“John Hughes?”
“You know, the moviemaker from the eighties.”
“You weren’t born in the eighties.”
“They’re still teen movies!”
“If I say you’re hot when you’re angry, will you hit me?”
I motioned that I would throw the cup of coffee in his face, which only made Bo laugh more.
“Okay, okay. Sorry. Tell me why this is appealing, because it sounds kind of pathetic to me.”
“I can’t believe you haven’t seen Say Anything.” I shook my head in disbelief.
“I’m pretty sure I was too busy killing people in Call of Duty to watch that movie.”
“In Say Anything, Lloyd Dobbler stands outside his love’s window and holds up a boombox that’s playing their song. In the rain. It’s very romantic.” I held up my arms to mimic the gesture.
He looked at me skeptically.
“It’s a sign of his true love,” I argued.
“I think true love is signified by more than some dippy guy standing outside in the rain playing music for a girl.”
“What’s an act of true love, then?”
“Throwing your body on a grenade so your buddies don’t become pieces of shrapnelized flesh.”
“My God, did you do that in the war?” I was shocked. I’d seen Bo without his shirt on and didn’t recall seeing any marks. Maybe I’d been blind? I shuddered at the thought of him being hurt.
“No,” he sighed, “but I know a guy in a different unit that did.”
“Okay, but that’s not something you could do for a girl here.” I frowned.
“True love means that you’d be willing to sacrifice all for another person.” That was pretty profound. Bo believed that?
“So maybe Lloyd was sacrificing his ego for Dianne in the movie,” I countered.
“Possibly. Still seems like a passive, weak-ass move.” Bo rubbed a finger across his chin and relaxed back in his chair.
“What should he have done?”
“To express his love?”
“Yes!” I exclaimed, leaning toward him. My hands were planted on my legs and I felt poised to jump him, either in frustration or desire.
“Actions speak louder than words. Or singing, as the case may be.”
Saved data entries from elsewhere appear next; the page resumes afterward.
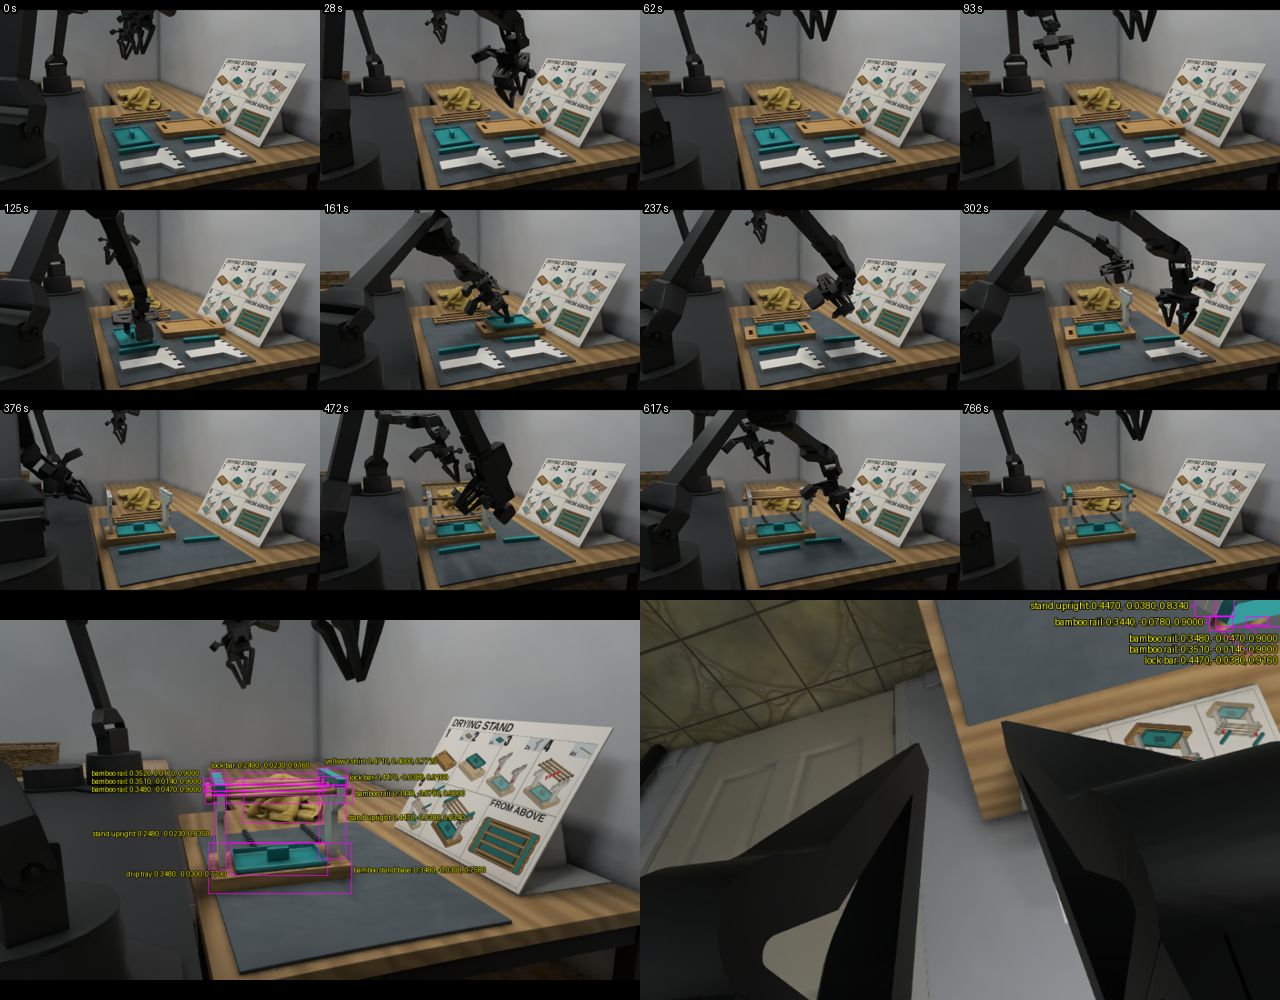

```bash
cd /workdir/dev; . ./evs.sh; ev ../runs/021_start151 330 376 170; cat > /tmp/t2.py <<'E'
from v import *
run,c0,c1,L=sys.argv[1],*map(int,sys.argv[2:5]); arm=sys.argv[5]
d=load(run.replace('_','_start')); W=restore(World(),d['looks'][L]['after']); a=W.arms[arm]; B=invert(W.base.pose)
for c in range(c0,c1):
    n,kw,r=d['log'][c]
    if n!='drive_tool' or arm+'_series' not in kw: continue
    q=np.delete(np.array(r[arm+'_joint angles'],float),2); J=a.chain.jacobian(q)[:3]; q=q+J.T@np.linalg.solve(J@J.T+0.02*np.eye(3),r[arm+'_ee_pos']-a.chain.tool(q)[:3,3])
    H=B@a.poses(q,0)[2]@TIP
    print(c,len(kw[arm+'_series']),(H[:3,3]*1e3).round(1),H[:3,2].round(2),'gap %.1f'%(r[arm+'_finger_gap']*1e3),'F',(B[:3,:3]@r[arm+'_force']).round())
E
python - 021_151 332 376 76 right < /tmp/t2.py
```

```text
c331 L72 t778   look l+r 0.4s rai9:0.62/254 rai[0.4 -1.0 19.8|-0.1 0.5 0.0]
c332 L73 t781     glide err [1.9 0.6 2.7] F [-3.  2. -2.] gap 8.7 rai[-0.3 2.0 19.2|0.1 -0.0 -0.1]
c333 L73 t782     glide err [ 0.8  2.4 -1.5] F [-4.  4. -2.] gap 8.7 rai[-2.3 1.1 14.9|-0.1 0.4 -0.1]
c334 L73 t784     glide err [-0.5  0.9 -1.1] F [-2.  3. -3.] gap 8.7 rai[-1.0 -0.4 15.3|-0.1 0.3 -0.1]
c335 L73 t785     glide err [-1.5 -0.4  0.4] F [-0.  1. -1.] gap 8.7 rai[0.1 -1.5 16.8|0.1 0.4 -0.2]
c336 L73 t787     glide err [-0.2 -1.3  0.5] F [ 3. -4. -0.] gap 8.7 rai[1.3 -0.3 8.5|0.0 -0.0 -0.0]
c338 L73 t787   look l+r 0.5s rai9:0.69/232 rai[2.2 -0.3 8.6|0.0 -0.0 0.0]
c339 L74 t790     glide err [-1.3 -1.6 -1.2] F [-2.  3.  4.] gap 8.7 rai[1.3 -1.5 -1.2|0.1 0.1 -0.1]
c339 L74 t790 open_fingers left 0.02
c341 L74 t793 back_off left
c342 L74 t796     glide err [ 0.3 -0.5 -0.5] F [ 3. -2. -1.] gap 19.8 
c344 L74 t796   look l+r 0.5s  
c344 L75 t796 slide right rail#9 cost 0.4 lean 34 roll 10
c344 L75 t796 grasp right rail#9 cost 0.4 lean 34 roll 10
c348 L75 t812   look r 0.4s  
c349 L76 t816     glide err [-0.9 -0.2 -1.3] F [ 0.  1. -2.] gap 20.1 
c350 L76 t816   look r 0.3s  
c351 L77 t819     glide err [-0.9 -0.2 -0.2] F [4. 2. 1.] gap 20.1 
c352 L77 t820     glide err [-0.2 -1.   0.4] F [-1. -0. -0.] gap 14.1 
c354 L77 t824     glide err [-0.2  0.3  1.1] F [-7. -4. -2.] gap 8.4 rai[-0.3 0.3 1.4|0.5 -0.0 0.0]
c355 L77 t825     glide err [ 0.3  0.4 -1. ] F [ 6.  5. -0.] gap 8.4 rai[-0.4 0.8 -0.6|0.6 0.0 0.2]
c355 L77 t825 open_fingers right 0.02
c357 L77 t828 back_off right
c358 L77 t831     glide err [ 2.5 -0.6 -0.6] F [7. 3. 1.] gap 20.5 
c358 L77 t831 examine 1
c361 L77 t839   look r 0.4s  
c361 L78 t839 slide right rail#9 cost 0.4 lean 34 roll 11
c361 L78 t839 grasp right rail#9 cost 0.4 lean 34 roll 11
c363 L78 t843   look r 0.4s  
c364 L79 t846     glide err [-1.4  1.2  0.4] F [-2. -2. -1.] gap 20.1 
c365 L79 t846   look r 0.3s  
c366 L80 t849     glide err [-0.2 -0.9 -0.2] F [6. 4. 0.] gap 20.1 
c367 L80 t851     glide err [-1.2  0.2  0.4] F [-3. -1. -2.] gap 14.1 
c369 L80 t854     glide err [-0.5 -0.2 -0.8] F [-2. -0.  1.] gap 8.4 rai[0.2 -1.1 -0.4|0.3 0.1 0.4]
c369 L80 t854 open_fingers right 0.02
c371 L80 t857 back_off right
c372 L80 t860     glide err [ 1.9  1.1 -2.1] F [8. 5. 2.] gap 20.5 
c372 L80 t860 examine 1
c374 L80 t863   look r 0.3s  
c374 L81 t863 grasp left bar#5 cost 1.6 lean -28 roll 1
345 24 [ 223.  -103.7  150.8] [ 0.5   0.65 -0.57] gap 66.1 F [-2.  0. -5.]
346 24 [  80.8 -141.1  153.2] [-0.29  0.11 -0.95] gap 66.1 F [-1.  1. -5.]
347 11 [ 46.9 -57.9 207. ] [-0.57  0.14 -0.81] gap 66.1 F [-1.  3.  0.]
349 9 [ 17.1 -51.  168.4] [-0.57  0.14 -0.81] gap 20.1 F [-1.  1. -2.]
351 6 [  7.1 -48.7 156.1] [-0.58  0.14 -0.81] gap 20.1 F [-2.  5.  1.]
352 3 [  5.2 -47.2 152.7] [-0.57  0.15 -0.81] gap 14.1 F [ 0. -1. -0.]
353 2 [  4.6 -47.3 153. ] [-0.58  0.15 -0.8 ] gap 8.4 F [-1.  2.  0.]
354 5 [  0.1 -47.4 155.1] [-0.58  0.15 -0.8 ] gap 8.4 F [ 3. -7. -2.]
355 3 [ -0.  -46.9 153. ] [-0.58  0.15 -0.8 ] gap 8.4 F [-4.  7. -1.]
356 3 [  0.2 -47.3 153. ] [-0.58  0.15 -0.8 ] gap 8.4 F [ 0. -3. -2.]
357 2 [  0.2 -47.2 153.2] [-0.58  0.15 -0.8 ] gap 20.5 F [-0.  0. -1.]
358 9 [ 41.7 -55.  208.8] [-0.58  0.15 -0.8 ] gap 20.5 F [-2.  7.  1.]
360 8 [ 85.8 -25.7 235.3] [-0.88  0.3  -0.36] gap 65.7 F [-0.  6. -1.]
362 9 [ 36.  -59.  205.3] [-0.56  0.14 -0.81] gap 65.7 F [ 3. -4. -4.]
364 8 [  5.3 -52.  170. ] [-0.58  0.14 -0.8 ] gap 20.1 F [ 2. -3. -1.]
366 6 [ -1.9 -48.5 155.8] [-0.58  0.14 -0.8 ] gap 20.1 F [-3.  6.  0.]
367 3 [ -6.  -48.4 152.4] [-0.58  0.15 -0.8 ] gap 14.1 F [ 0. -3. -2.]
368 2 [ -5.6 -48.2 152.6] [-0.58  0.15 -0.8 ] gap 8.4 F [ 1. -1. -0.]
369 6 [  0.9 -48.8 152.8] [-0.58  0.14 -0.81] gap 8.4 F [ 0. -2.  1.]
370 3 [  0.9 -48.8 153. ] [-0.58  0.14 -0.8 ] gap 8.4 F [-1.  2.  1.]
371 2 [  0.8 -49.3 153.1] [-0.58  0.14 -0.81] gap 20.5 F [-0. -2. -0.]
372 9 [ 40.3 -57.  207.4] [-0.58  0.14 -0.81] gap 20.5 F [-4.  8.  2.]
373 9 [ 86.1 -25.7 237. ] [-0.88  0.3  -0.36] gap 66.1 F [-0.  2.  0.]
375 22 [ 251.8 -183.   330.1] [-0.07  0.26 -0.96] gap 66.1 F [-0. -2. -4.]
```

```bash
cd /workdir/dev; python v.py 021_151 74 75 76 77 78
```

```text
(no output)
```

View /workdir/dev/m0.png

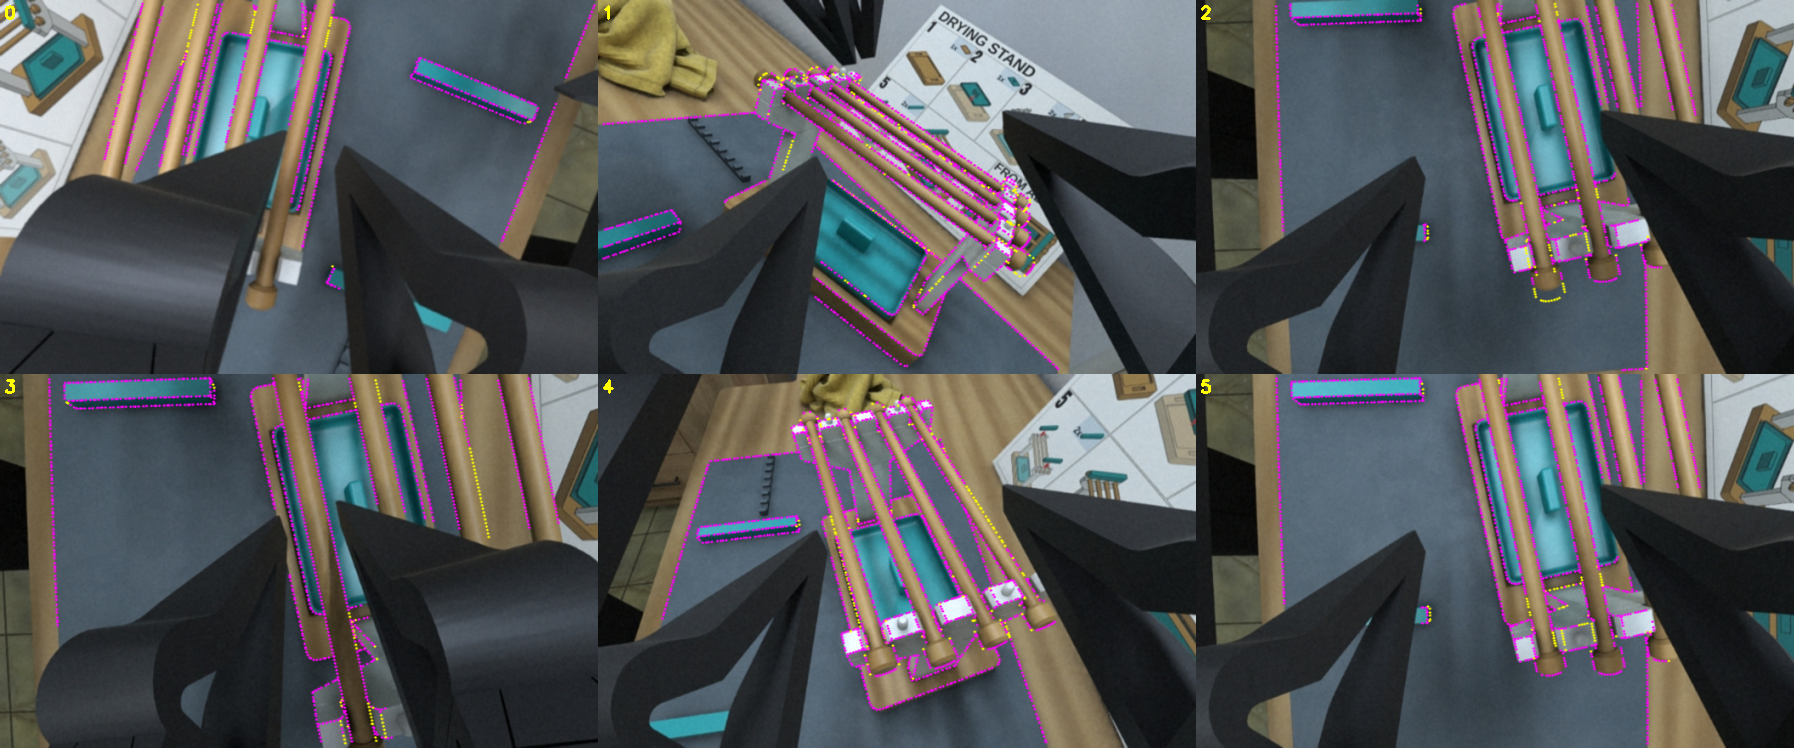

“He was out there, in the rain.”
“But he wasn’t doing anything. You show a woman you love her by what you do for her, from opening her door to making sure that bumps in the road of life are smoothed out. That she wants and worries for nothing. That when you think about sex, it’s her face in your fantasies, her body you’re touching, her lips you’re kissing. That every day you remind her that she’s the first thought in your mind when you wake up and the last thought before you drop off to sleep.”
“Oh.” To hear Bo express something so romantic in his own way made me kind of delirious. I could only manage a sound of acknowledgment. This wasn’t the sentiment of a guy who wanted only a series of emotional physical encounters.
“Yeah, oh.” Bo straightened in his chair and the humor of the moment seemed like a long distant memory. He held out his hands in supplication. “I’m a bad bet, Sunshine, but if you’re willing to give me a whirl around the ring, I’m yours. Because you’ve got me so twisted up inside that I barely know if up is down. I’m so inside my head that I’m coming out of my asshole. Have mercy on me.”
I took a shaky breath and stared at him. Maybe he was too good at persuasive speech, but all my reasons for saying no seemed to have evaporated. Right there in the coffeehouse, I melted into him and his arms came crashing around me so tight I thought he might squeeze me until I burst. But what a way to go. His embrace was like being folded against a tree, strong and straight and rooted deep. The winds of winter could buffet us, but Bo would keep me warm and protected.
“Holy shit, Sunshine. Your hesitation was about two seconds too long,” he breathed into my hair.
I giggled. “I didn’t even pause.”
“You did. But that’s okay. I’m going to make it so good for you,” he promised.
“You better. All those stories you’ve told and I’ve been told about you—they’re giving me big expectations,” I sassed.
“They were all practice for the real thing. You.”
“That’s a pretty good line,” I told him, uncertainty creeping in again.
“I’m going to tell you something.” Bo reassured me, as if sensing I was tottering on the edge again. “I’m scared, too, but neither of us are going to get what we want if we don’t take a chance.”
“I want to take this chance with you,” I admitted.